The people most affected, the Karen, are the largest of the ethnic minority groups living in the mountain ranges of eastern Burma and northwestern Thailand. There are over six million Karen in Burma, and over 400,000 in Thailand.
When I mention the war in Burma to people in America, they look at me dumbfounded and completely unaware of it. Why is it so hidden, so covered up?
Living in northern Thailand, I see how it has affected the locals EVERY DAY. As I sit here from my air conditioned condo looking outside of my window, I see torn up shacks, illegal Burmese kids running around, orphans and people living through such hardships.
My observances of the local Burmese living in Thailand are this: They are the kindest, most down-to-earth and most judged people of anyone in Thailand. The Thai people look down on them and anyone who associates with them. They are impoverished beyond belief. Many of them have escaped the War in Burma, traveled for days with no food, risking their lives to make it into Thailand (safe ground) and turn away from the war. Then when in Thailand they are happy to be alive, but a whole new slew of problems arise because they are not THAI. Many are local farmers who work 12-16 hour days and make 30-50.00 USD per month.
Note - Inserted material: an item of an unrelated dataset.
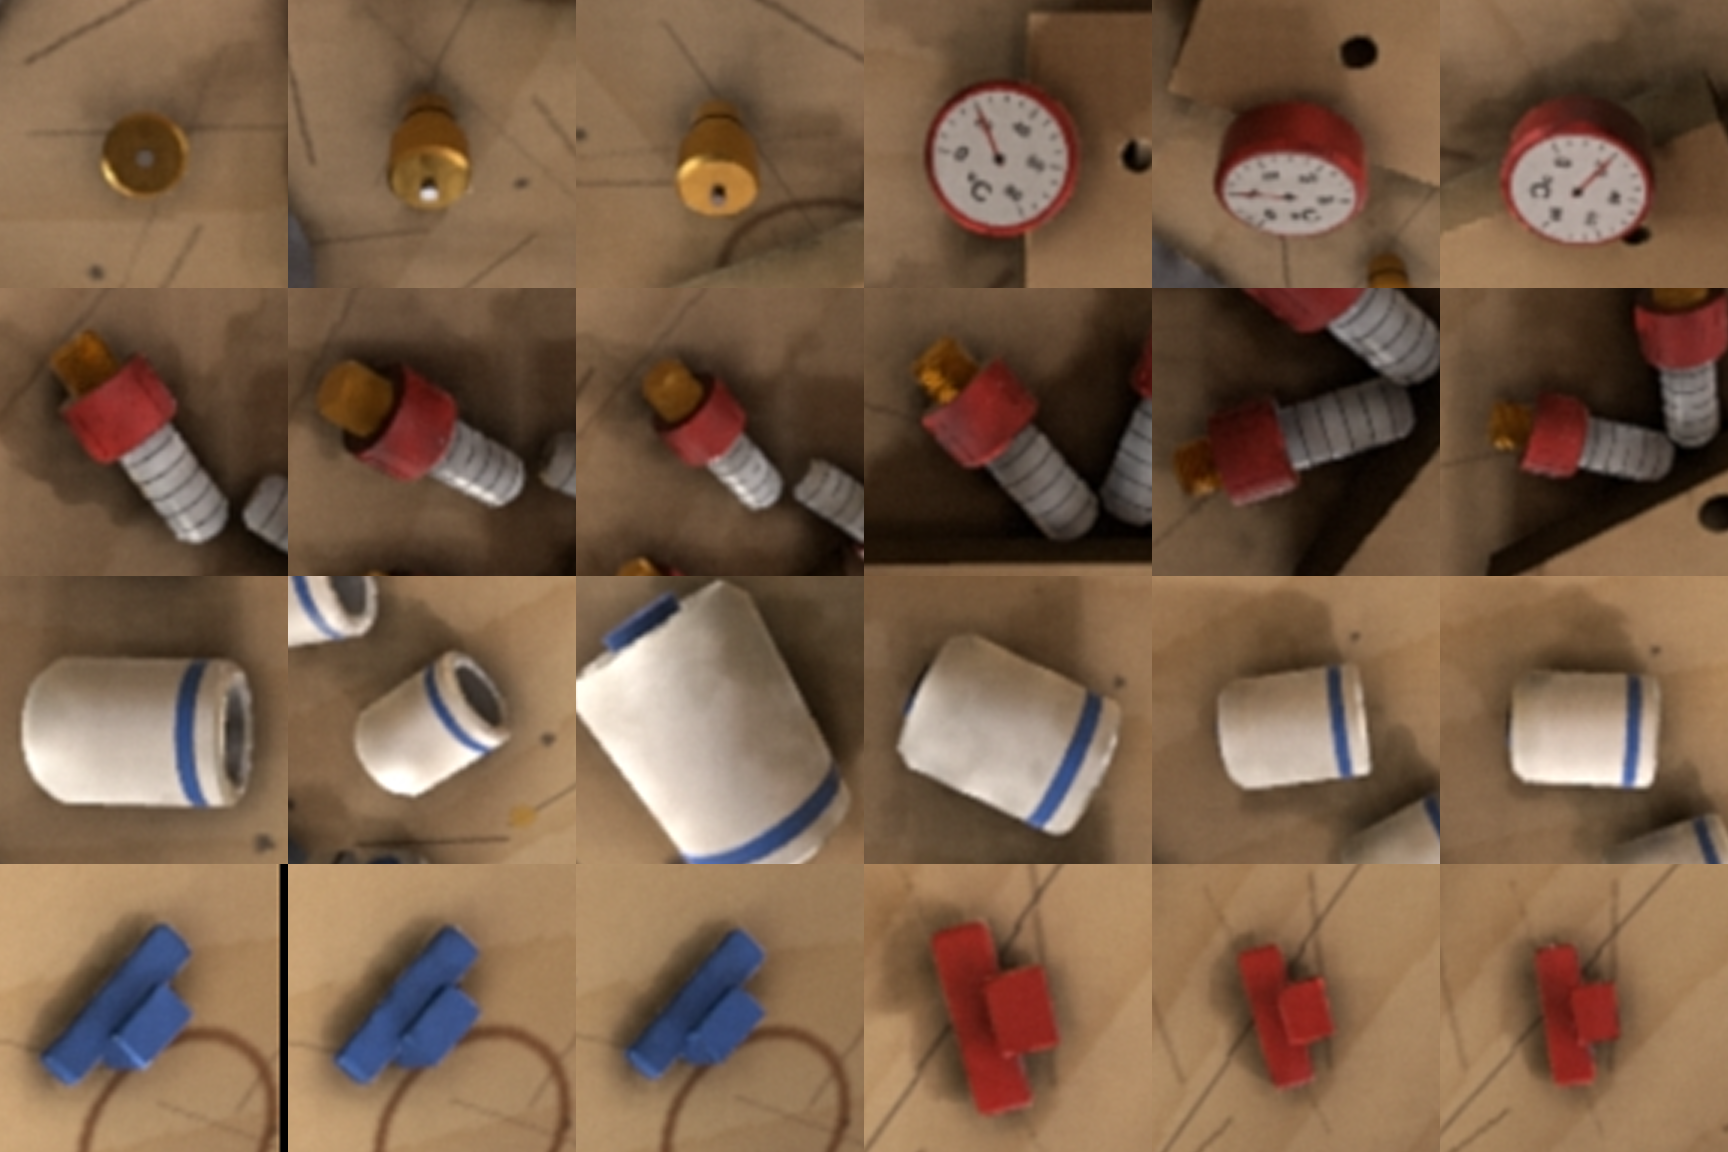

Since they are working their children are usually running around on their own, taking care of themselves. It’s dangerous, there are thousands of orphans of the war and people are painfully unaware…until now anyway…”
This is from some Christian Site called Christianity Today. They have some nasty anti Buddhist propaganda which makes me wonder if they would be any better if the shoe was on the other foot.
“Burma’s Almost Forgotten
Christians find themselves battered by the world’s longest civil war and a brutally repressive regime
Benedict Rogers
On the Burmese side of the Moei River, the reality of the Burma Army attack was there for all to see. Where just a few weeks before had stood a thriving community with a church, school, houses, and clinic, there was now little more than ashes.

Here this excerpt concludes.